Was sind bei dir denn "Störungen"? Ich hatte noch nie Probleme mit z.b. falschen Daten-Übertragungen (CRC) o.ä. Ab und an mal bei Videostreams ein paar Artefakte, aber verschmerzbar gering.
 
@dognose: genau, crc ist das stichwort ;) und ne menge menge fec fehler, die natürlich nicht ganz so schlimm sind.

damit habe ich aber noch glück. an meinem alten wohnort hat mir jeder telefonanruf die verbindung unterbrochen und solche geschichten.
 
@Mezo: Bei uns hatte ein defekter Splitter solche Muster verursacht. Betreibst du den Anschluss mit Splitter? Erhält dieser extern Strom oder über die Telefonleitung?
 
@floerido: ist mittlerweile ein ip anschluss, sogar mit neuer dose.
 
@Mezo: Dann ist vielleicht das Modem des Routers schuld. Mitunter hilft es auch, den Kupferdraht in der Telefondose mal an den freien Spitzen abzuzwicken und neu abzuisolieren, sowie gefalls eine neue Dose zu verbauen. Alleine die beiden letzten Maßnahmen haben bei mir eine Verbesserung der Situation gebracht.

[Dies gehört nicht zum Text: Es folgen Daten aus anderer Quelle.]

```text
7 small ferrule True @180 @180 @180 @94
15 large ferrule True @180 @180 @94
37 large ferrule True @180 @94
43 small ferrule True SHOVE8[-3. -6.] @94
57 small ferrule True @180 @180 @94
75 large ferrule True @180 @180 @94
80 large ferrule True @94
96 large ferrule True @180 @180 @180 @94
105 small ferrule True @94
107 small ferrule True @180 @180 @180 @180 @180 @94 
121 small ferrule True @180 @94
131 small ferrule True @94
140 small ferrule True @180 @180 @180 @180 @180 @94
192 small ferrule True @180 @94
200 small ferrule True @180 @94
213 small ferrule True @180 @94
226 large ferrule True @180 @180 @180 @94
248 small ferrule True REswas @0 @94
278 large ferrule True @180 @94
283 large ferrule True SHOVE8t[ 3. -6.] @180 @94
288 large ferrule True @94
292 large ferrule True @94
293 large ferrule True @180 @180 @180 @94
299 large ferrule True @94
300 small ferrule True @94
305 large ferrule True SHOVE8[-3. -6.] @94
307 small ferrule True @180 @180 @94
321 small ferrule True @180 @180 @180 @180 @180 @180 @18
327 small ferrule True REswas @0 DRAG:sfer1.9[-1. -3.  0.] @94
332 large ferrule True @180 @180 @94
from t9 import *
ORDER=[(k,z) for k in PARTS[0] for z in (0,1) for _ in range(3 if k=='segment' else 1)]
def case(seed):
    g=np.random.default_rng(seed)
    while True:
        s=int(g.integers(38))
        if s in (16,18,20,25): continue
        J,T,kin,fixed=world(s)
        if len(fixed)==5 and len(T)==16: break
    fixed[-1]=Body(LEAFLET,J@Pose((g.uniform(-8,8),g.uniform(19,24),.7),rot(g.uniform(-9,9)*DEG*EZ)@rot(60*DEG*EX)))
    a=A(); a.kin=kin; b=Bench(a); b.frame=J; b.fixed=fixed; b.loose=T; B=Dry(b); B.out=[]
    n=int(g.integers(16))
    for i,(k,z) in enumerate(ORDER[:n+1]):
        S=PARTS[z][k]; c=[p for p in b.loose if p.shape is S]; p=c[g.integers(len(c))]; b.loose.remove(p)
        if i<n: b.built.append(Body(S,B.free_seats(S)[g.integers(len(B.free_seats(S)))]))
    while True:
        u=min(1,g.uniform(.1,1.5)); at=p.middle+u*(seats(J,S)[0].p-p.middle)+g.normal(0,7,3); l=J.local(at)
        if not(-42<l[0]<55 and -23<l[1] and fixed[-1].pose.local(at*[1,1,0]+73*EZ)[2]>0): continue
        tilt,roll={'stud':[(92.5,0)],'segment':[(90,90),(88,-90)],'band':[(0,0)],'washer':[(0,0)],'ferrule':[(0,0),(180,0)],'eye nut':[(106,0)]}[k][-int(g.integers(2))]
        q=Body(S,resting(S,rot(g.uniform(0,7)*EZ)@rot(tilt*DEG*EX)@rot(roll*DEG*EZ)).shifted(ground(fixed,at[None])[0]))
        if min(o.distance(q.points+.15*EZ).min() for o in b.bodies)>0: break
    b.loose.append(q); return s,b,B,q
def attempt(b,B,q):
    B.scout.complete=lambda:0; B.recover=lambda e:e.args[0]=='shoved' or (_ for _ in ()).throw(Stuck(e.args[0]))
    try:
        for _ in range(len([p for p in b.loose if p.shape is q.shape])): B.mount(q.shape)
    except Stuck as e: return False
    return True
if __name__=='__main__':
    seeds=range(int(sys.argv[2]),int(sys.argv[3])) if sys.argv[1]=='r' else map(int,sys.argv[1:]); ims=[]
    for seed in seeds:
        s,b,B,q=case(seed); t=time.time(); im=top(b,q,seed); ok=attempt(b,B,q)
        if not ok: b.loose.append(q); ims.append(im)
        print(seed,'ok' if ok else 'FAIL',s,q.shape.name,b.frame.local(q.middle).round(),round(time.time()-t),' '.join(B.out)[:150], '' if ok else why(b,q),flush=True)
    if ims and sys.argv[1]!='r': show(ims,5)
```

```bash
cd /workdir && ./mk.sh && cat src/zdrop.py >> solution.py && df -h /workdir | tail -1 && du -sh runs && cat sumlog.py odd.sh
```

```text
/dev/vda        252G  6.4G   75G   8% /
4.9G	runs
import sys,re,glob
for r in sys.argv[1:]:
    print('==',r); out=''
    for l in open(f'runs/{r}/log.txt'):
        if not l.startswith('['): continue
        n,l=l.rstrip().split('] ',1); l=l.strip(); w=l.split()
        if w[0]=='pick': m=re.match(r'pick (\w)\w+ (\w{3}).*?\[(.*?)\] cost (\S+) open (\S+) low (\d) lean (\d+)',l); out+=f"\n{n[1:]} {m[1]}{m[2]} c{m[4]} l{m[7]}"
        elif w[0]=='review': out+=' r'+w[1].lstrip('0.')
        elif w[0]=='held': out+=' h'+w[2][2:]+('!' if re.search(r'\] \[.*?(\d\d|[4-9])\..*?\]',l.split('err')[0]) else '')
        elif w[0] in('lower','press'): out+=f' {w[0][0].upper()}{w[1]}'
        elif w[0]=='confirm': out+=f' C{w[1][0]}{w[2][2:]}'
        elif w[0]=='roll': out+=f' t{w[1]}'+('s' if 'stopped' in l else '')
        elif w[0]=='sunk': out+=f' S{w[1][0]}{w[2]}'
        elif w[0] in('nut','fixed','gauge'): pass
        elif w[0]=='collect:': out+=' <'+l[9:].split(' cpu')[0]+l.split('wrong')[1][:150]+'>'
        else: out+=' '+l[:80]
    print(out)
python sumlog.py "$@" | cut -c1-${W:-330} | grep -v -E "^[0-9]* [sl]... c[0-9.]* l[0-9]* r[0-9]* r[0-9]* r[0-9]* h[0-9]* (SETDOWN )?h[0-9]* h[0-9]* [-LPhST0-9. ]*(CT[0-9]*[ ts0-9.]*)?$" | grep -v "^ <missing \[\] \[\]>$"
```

Ich habe zudem eine 7390, nicht gerade für das beste Modem bekannt. Die 7490 soll hier besser sein.
 
@Thunderbyte: Stimmt schon. Bin auf das 3390 (ist bekannt dür ein besseres Modem) und war auf 16MB/s (vorher 12MB/s) bei einer 20er Leitung
 
@Mezo: Welches Modem verwedest du? Eine Fritzbox?
 
@Abbadon: ich hatte über viele jahre eine fb 3270 und seit einem monat einen speedport von der telekom. ist aber absolut identisch von den werten.
 
@Mezo: Ich kann nur raten dir einmal ein gutes Modem zu kaufen/leihen. Dein "lahmer Speed" deutet darauf hin, dass du einen ADSL(2) Anschluss hast. Ich kann dir nur ein Thomson Speedtouch empfehlen. Die Dinger werden nicht mehr wirklich gepflegt, haben aber meiner Erfahrung nach ein wirklich gutes ADSL(2)-Modem.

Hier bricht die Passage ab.